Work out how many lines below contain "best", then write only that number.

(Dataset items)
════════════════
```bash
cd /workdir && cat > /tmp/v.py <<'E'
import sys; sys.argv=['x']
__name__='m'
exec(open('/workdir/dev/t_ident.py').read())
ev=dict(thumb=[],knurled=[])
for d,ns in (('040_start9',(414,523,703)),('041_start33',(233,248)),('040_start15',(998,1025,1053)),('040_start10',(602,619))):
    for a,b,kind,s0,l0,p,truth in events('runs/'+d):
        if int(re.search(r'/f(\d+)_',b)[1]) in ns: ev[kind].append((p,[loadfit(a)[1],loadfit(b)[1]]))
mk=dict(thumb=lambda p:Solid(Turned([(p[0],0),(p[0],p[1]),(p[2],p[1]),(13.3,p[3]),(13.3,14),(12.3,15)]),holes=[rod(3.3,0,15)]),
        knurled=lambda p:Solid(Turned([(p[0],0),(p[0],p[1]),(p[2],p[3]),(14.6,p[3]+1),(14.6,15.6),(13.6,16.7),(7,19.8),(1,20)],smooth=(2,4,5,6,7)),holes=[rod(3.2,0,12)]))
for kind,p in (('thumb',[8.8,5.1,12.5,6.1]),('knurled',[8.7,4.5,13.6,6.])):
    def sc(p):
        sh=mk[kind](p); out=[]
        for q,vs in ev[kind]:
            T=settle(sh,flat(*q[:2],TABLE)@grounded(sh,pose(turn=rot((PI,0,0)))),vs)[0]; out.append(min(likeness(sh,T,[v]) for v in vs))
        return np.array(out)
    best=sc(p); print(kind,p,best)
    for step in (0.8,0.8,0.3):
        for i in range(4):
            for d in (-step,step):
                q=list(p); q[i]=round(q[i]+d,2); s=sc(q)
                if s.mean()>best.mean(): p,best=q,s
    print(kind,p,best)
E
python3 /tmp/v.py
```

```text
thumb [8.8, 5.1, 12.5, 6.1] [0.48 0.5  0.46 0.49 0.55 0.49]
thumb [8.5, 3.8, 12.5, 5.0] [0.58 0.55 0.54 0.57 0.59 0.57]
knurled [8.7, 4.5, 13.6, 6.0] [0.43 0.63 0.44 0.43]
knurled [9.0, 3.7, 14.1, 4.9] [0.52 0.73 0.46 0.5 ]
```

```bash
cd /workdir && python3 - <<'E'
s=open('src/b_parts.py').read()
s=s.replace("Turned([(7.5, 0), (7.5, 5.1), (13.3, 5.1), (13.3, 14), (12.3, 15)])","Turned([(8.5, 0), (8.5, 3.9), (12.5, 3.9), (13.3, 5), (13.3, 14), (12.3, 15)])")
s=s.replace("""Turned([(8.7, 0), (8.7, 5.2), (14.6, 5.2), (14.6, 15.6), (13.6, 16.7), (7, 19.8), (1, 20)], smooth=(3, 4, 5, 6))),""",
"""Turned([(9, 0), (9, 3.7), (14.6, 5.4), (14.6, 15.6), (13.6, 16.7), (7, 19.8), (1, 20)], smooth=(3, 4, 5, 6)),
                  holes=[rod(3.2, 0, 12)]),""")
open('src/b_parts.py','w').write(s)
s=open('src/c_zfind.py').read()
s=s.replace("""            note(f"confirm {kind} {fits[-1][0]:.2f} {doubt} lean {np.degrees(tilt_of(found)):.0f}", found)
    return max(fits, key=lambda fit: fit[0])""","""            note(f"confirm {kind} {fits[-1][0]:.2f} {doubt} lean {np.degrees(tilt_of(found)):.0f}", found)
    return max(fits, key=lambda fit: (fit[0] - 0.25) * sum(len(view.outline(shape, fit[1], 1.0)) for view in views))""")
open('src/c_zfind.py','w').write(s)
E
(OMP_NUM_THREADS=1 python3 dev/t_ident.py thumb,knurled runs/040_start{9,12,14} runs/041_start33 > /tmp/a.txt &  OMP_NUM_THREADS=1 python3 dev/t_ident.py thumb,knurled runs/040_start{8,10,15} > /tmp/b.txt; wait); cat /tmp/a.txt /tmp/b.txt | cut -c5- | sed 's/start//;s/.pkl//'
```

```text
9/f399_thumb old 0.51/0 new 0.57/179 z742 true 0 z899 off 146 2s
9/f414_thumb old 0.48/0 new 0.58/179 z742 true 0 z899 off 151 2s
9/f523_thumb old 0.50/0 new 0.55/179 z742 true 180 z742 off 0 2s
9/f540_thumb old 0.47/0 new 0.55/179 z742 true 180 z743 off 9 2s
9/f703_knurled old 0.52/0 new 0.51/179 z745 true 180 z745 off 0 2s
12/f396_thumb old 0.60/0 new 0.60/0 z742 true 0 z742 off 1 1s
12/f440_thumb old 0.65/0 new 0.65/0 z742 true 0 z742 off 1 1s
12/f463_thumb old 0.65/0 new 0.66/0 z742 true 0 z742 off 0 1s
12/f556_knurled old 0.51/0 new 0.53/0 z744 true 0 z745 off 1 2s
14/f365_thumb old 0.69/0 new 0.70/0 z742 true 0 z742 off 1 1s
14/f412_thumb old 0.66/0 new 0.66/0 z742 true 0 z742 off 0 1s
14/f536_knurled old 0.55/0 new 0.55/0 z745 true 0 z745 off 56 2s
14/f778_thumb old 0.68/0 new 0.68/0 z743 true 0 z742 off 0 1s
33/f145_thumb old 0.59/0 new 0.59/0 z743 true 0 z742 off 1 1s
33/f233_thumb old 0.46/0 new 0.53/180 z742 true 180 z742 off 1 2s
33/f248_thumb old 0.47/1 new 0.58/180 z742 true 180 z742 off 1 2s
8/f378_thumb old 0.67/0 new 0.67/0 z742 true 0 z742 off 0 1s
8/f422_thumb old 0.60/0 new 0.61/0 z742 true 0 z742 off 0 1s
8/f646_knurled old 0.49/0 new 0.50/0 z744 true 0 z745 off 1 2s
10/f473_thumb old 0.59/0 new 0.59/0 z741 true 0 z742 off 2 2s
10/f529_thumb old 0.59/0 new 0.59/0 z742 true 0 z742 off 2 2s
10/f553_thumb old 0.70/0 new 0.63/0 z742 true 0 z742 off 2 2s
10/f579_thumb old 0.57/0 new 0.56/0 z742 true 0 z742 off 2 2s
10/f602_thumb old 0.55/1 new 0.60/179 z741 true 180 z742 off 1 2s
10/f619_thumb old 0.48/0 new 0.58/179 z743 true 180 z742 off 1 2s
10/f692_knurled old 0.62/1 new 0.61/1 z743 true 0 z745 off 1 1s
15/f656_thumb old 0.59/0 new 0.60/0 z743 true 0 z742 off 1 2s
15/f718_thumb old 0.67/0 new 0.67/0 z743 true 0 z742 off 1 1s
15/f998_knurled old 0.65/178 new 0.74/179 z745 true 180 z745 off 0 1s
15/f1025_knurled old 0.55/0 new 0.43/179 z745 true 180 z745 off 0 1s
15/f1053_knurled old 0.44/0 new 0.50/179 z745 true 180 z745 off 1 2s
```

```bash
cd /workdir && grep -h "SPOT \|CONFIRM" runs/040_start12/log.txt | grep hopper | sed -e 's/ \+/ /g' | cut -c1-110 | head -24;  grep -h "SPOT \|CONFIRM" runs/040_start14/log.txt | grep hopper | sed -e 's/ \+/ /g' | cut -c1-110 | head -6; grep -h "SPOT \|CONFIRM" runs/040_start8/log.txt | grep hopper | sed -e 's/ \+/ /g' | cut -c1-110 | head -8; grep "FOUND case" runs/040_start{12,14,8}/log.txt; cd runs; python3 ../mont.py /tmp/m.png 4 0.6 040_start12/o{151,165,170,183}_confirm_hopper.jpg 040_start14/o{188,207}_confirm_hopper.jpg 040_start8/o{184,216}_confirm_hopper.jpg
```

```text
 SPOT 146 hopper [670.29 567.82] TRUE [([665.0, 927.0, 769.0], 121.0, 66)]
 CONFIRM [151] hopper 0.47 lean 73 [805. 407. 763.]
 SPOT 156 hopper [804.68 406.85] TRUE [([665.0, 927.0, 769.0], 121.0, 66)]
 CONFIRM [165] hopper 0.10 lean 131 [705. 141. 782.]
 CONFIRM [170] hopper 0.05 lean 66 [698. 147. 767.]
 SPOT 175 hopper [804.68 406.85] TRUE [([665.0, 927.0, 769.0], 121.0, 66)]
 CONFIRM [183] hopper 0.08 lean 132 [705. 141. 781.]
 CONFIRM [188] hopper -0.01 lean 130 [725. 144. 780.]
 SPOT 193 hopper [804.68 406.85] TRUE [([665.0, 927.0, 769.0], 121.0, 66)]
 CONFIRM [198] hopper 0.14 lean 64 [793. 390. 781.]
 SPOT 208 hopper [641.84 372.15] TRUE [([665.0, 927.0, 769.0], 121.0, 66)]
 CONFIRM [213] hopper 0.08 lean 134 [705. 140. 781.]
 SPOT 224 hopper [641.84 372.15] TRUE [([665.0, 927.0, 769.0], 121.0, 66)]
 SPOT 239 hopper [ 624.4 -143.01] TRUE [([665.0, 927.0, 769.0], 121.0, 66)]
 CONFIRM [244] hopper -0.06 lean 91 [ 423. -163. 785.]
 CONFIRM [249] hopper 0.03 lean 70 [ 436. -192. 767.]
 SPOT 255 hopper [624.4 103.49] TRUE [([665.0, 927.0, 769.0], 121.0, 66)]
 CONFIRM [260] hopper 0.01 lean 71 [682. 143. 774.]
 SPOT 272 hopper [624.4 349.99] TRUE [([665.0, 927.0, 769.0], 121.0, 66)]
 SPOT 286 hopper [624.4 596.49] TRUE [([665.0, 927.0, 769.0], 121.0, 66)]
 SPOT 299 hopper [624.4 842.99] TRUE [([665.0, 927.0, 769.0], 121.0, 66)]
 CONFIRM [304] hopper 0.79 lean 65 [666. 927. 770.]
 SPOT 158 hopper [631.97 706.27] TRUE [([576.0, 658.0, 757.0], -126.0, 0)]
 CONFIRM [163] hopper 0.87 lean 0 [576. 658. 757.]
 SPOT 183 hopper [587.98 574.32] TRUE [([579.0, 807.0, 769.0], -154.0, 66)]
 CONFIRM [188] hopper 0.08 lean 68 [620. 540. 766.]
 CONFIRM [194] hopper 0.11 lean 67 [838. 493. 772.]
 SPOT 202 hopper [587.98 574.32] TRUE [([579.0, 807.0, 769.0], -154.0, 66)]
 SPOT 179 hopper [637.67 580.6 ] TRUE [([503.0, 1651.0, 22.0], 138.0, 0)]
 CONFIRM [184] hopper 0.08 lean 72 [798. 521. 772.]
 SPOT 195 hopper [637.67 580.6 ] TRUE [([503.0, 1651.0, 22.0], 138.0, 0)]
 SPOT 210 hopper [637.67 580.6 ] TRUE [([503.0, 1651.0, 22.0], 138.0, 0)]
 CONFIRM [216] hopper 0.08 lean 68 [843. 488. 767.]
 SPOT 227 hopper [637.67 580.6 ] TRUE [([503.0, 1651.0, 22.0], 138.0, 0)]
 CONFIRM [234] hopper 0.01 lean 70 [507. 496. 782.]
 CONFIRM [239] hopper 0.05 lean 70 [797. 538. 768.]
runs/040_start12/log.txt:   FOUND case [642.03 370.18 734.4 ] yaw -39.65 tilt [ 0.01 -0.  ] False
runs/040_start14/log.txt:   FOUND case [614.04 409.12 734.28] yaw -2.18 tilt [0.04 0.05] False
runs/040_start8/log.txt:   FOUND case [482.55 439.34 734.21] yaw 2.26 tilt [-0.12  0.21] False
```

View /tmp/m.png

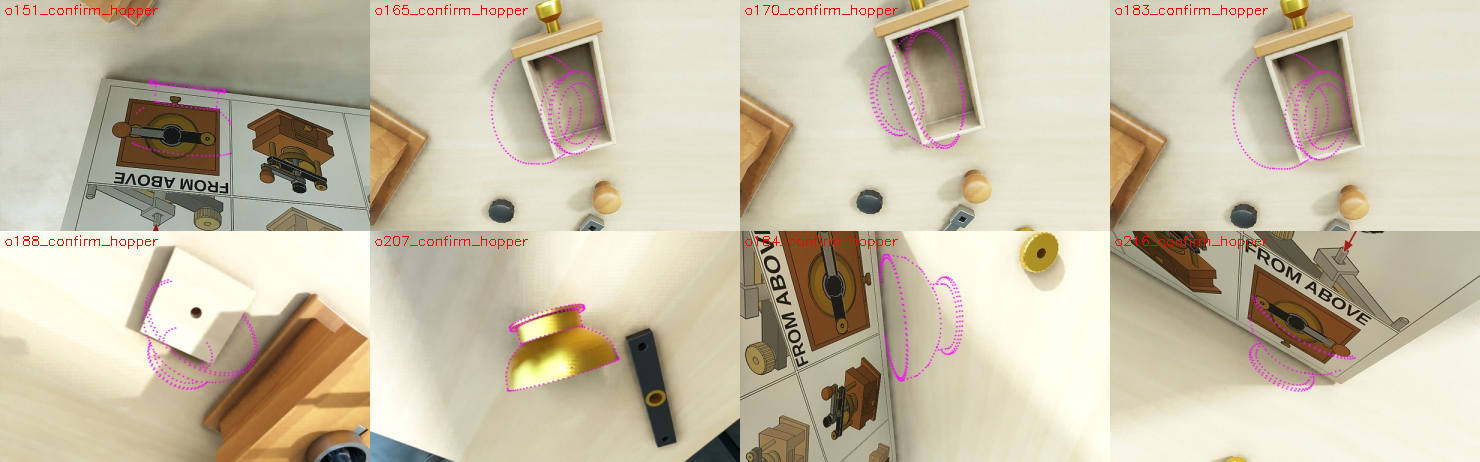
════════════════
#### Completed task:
3